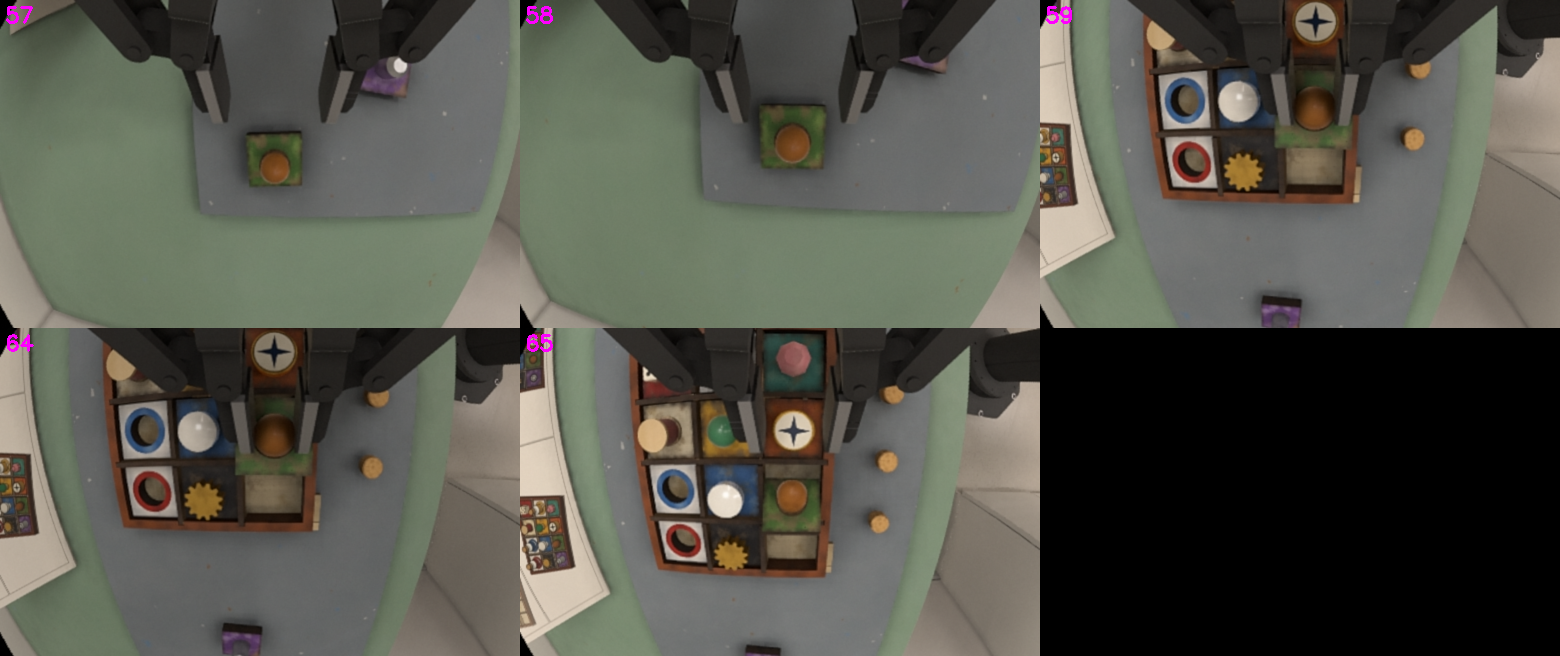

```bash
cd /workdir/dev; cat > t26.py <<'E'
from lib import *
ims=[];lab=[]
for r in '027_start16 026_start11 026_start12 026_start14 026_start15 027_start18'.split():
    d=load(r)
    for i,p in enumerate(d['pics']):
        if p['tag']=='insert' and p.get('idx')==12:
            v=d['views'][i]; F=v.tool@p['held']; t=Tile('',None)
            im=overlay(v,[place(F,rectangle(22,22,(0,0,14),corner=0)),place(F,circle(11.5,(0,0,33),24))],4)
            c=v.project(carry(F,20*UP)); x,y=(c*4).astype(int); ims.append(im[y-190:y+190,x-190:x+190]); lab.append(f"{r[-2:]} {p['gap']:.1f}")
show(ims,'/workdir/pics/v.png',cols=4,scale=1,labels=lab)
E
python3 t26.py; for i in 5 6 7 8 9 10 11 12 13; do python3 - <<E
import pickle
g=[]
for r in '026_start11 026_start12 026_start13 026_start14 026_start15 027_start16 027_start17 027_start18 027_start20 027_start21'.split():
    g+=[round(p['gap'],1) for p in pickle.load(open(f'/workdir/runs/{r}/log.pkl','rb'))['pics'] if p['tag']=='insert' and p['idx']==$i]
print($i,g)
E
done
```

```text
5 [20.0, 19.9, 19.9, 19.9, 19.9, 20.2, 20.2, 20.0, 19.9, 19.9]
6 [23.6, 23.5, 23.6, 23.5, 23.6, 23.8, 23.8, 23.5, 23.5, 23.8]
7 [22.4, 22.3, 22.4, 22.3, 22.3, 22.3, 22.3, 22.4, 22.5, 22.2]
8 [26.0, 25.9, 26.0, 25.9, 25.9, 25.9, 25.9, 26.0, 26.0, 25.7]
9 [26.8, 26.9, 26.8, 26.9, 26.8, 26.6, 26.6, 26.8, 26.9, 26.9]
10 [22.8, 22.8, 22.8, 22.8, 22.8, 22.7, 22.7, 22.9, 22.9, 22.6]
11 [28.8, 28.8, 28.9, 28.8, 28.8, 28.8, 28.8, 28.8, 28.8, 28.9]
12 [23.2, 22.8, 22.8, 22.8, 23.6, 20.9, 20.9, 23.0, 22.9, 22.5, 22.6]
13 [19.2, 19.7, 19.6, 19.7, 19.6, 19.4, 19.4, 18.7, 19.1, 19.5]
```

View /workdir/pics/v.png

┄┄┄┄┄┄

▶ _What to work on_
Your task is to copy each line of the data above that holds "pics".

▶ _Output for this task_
    for i,p in enumerate(d['pics']):
show(ims,'/workdir/pics/v.png',cols=4,scale=1,labels=lab)
    g+=[round(p['gap'],1) for p in pickle.load(open(f'/workdir/runs/{r}/log.pkl','rb'))['pics'] if p['tag']=='insert' and p['idx']==$i]
View /workdir/pics/v.png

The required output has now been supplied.